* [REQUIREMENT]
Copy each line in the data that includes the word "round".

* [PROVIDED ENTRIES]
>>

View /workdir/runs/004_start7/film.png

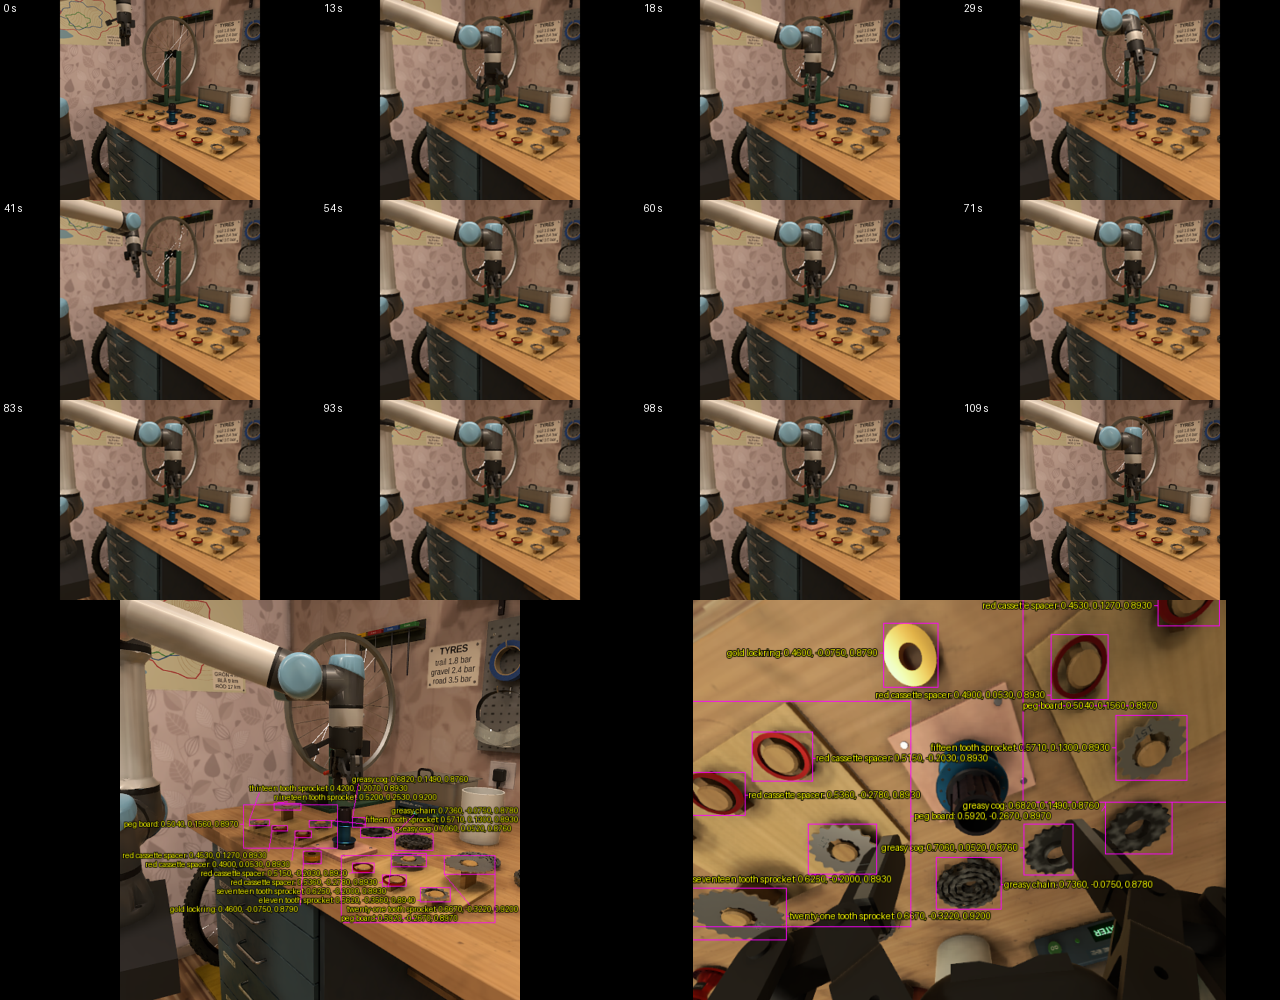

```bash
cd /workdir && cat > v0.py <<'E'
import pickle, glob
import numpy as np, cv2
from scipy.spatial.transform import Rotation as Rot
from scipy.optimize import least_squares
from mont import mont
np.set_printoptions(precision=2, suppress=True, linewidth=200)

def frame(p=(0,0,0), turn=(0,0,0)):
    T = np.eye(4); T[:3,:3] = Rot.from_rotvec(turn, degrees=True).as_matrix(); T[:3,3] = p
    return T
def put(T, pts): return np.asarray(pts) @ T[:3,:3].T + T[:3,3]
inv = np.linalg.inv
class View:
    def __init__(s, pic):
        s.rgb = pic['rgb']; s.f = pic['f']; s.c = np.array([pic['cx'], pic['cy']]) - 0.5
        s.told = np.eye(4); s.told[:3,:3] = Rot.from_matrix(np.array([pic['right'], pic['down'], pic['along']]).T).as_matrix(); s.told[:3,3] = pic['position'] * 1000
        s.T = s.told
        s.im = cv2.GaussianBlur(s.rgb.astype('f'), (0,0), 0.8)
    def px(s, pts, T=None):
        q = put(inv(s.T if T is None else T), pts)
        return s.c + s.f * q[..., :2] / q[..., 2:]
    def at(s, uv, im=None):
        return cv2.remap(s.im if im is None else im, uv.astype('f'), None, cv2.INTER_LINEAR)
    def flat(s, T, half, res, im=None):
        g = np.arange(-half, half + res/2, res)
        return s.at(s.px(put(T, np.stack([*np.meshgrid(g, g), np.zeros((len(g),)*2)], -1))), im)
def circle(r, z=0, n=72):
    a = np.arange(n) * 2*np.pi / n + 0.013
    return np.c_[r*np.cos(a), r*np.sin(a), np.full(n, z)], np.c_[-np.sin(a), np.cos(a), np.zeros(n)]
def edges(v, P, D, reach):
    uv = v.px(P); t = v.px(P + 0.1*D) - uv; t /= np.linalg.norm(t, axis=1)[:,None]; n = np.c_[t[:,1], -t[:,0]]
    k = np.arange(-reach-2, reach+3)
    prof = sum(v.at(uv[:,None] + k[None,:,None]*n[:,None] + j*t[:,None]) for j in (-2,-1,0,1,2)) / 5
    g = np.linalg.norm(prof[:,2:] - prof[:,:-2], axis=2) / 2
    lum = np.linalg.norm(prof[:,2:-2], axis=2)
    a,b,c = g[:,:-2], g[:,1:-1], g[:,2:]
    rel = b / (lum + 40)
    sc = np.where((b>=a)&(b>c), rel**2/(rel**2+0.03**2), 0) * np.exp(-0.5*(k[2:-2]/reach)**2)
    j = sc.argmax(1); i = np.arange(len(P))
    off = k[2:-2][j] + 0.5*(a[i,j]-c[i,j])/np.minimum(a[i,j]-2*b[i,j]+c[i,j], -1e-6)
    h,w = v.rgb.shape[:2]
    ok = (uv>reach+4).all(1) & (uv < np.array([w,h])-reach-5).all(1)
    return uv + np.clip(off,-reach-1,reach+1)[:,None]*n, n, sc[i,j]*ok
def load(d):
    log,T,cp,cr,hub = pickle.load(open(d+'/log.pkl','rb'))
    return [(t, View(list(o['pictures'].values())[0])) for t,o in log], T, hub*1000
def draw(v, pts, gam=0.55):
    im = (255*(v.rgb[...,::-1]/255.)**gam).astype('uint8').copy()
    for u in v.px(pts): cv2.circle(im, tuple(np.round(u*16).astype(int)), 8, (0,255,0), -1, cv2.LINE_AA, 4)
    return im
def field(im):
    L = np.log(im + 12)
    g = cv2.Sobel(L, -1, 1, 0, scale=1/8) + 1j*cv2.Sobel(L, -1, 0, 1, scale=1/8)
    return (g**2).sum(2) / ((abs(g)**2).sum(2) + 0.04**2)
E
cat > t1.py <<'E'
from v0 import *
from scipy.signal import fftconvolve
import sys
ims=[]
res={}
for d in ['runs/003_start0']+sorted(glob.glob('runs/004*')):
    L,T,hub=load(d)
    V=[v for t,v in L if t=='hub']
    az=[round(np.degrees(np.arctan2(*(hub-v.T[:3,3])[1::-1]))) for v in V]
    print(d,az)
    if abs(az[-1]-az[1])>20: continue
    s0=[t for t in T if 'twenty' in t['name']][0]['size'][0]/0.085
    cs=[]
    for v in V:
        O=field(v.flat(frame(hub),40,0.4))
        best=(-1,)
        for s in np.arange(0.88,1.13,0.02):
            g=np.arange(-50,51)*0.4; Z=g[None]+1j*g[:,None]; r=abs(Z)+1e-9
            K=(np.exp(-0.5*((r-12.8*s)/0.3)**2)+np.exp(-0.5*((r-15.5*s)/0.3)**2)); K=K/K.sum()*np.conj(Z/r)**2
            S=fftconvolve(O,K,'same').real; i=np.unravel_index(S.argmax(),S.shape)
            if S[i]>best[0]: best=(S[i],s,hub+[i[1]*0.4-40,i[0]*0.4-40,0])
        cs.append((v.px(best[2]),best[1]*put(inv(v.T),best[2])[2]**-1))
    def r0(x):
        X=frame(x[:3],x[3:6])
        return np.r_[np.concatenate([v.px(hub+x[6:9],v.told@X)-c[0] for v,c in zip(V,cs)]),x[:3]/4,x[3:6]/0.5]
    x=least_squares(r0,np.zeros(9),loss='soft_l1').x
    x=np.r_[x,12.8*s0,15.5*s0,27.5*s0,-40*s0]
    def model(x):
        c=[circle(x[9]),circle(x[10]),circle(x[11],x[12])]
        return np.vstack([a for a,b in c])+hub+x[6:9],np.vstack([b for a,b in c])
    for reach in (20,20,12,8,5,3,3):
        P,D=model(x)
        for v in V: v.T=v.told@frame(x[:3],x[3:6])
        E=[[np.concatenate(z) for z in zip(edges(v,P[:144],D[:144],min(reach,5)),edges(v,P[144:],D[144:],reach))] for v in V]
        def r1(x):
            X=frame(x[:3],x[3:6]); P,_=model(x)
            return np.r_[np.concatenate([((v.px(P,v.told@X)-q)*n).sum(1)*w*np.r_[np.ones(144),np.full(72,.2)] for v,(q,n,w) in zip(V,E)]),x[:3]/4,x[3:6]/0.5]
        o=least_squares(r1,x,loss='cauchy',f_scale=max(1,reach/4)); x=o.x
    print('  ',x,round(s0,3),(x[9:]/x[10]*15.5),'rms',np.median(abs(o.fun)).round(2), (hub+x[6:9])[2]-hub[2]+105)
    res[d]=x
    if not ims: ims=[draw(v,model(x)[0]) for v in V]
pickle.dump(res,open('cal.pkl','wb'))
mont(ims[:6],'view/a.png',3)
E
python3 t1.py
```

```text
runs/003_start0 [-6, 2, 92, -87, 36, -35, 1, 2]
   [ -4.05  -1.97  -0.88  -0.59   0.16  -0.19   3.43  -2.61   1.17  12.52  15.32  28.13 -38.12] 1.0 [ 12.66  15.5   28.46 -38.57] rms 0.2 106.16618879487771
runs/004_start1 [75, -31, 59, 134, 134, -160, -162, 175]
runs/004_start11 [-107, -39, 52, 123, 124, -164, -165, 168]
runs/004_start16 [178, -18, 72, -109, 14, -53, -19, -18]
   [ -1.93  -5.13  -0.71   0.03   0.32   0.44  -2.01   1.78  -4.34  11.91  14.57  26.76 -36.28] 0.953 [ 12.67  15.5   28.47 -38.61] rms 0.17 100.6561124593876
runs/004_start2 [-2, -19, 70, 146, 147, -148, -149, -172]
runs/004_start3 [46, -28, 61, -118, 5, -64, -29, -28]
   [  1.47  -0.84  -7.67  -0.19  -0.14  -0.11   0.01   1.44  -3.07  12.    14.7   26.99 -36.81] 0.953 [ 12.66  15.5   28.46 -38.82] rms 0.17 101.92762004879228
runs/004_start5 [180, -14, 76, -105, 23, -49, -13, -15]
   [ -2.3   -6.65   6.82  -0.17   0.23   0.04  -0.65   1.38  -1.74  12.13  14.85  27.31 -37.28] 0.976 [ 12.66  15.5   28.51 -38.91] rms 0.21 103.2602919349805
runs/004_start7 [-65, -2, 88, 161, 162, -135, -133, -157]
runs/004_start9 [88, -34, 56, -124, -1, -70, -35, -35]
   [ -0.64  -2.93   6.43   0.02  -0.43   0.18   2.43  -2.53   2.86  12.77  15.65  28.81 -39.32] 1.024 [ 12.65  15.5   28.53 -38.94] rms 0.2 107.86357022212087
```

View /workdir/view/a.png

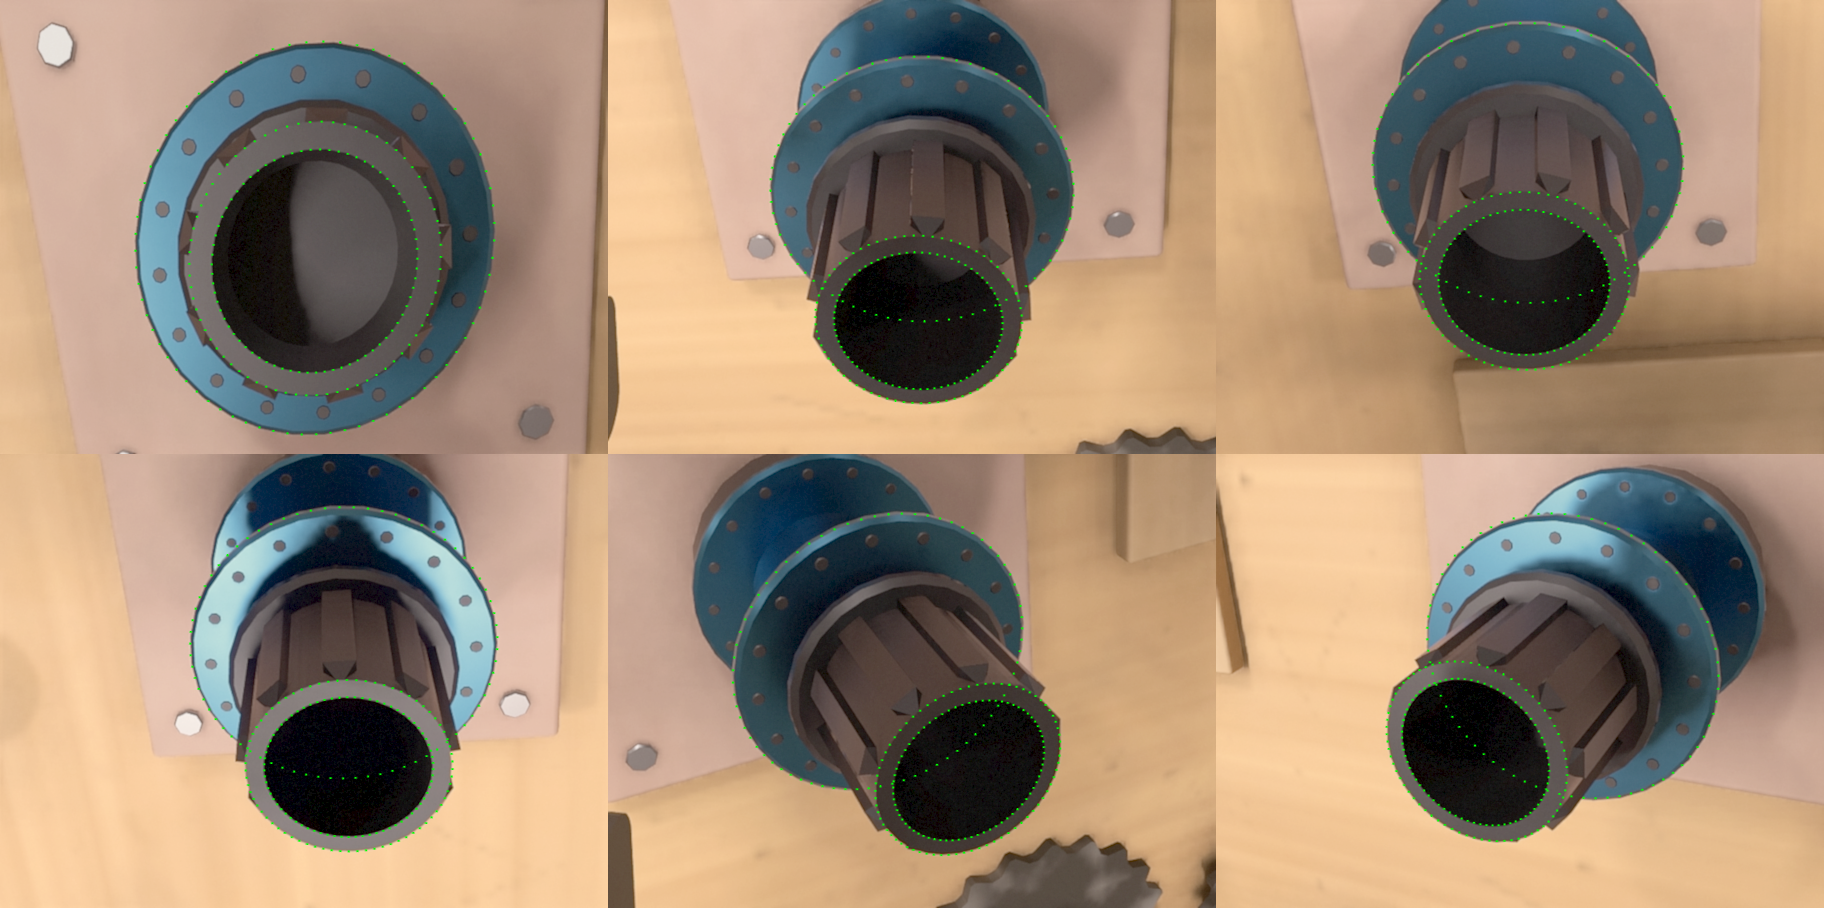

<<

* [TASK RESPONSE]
    for u in v.px(pts): cv2.circle(im, tuple(np.round(u*16).astype(int)), 8, (0,255,0), -1, cv2.LINE_AA, 4)
    az=[round(np.degrees(np.arctan2(*(hub-v.T[:3,3])[1::-1]))) for v in V]
    print('  ',x,round(s0,3),(x[9:]/x[10]*15.5),'rms',np.median(abs(o.fun)).round(2), (hub+x[6:9])[2]-hub[2]+105)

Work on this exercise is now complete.